平成29年8月9日(水)JA高知中央会主催の「総合JAの農業経営管理支援体制構築に向けた担当者会議」にて標記のテーマの講演を2時間ほど行いました。
この会議は、平成31年1月に高知県内12JAと中央会・連合会が統合した県下全域を管轄とする「JA高知県」の組成を前に、各JAの青申会と記帳代行業務の統一を目的とした会議で、そこであらためて担当者の業務認識を統一するために標記の講演を行わせてもらった。
出席者は県内12JAから20名、県と普及所から3名、電算C、(株)ソリマチなど事務局合わせ31名となった。

全体の内容としては当研究所のほか、県内の先進JAであるJA四万十の取り組みの報告があった。

【全体内容】
①JAにおける農家所得向上に向けた体制構築のポイントについて(木下)
②JA四万十における農業経営管理支援の取り組みについて(北村嘉臣 班長)
③JA高知県が目指す農業経営管理支援の在り方と検討スキーム(中央会 山之内次長)

【講演のアンケート】
全体:大変良かった59%、良かった36%、普通5%、いまいち0%、悪い0%

【講演について】
・経営管理支援の意義や目的について、丁寧に解りやすく説明していただいた。経営支援業務に携わる実務者にとってとても参考になると思いました。
・本当の支援とは、こちらが全てやるのではないと、大変参考になりました。
・少し難しかったように思えます。取組の視点が明確になり良かったです。
・経営分析、コンサルの考え方がよくわかりました。
・今後の経営支援活動を推進するにあたり講演や先進地の活動を聞かせていただき大変良かった。
・今後の経営支援活動にあたり考え方、持って生き方等勉強になりました。
・木下氏の講演は、現在抱えている課題と今後の展開にむけて参考になる部分が多かった。
・木下代表による講義は、非常に学ぶ事が多かったです。どこまでできるか・・・。また持ち帰り、自JAで出来る事から実践してまいります。
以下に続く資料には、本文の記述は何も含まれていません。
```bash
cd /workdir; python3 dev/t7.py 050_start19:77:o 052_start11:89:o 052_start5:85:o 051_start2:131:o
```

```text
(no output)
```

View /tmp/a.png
JA四万十の取り組みについては素晴らしく、上と同様実践してまいります。
・講師のお話は大変良かったと思います。しかしながら実行に移すにはまだまだと感じました。現状は資料1-2のとおりです。
・先生の講演でこちらから、できないから全部作成するでなく農家自身にやってもらう重要さがあらためて大切であることが分かった。何事にも当てはまるのではないか。
・ヒント ウェイト、効率性、コンサルとの境界、比較、マインド、フォロー、モチベーション。精神論的な部分が大きく現場課題を解決できるかどうか。
・税務支援のための記帳代行ではなく、経営支援のための記帳代行、経営支援におけるティーチングとコーチングの考え方、解りやすくてよかった。
・今後の取り組みを進める時の参考になりました。
・資料1-2はまさに当てはまることで現在取組を行うにあたって、行き詰まっていることについてのヒントが多く、今後の自分の仕事の進め方に大変参考になりました。
・農家が自分で課題を持つことが大切だと思いました。目標を持ってもらうようにしたいと思います。
・経営分析を行うにあたって「仮設の提供」を意識していきたいと思いました。
・経営分析と経営コンサルの区分について再認識ができたこと。経営分析を広範囲の担い手に実施することによって不振農家対策につながることでもある。
・経営分析の面談を行う時には、農家本人から改善点や目標を引き出すことが大事である。
・両講義とも大変参考になりました。
・良かったところとして、具体的な内容。解りやすかった。悪かったところ、特になし。
・全体を通じて、進行がはやいのでもう少しスピードダウンしていただけたらと感じました。
・大変解りやすかったです。
・木下さんの話は2回目の受講となりました。演習が多かったので前回のように図も入れての説明が解りやすかったかな。

【経営支援事業の課題】
・記帳代行と経営支援のつなぎは上手にやる必要があると感じました。
・体制整備と職員の資質向上を行わなければならない。
・体制が厳しいです。
・生産者との信頼関係
・組織全体の意識改革が必要
・今回の研修を通じ、支援体制にとりくめるよう検討していきたい。
・収集データがデータとして活用ができているかどうか。
・記帳代行、経営支援を本格的に行うには増員が必要。
・サポート体制(担当者ほか)
・資料1-2の内容全てです。
・研修会と記帳代行との業務分担
・分析結果を他部署と共有出来ていない。
・不振農家対策んお事業見直し
・データの活用について未だ仕切れたいない点が多いと思うので、品目担当等と話し合って活用のひな形づくりをしていかなければならないと思います。
・専門知識を持った職員の育成(特に品目栽培と簿記等の税務支援に必要な知識両面で)。金融と経済の人事交流が必要。
・統一JA後に、申告の支援業務が同じサービスを提供できるのか?
・経営支援をするには人員が足りない。
・経営指導をしていく上では、データ収集が必要であるので、経営支援をしていないJAとしては農家の理解と信頼を築くために、支援に対する対価を充分に説明する必要があると思います。新たに記帳代行を行う場合の研修会を開催する場合、畜産、果樹、野菜等各品目別の仕訳方法も研修内容に入れてほしい。

 

高知のJAグループは、多くのJAで随分前から記帳代行を取り組んでいるところであり、全体的にも意識が高いと感じます。また、統一JAを前に、殆どの担当者が前向きで協力的だったことが非常に印象でした。
これも、これら全体の動きをうまくまとめている、高知県中央会の手腕によるものだと感心させられた次第です。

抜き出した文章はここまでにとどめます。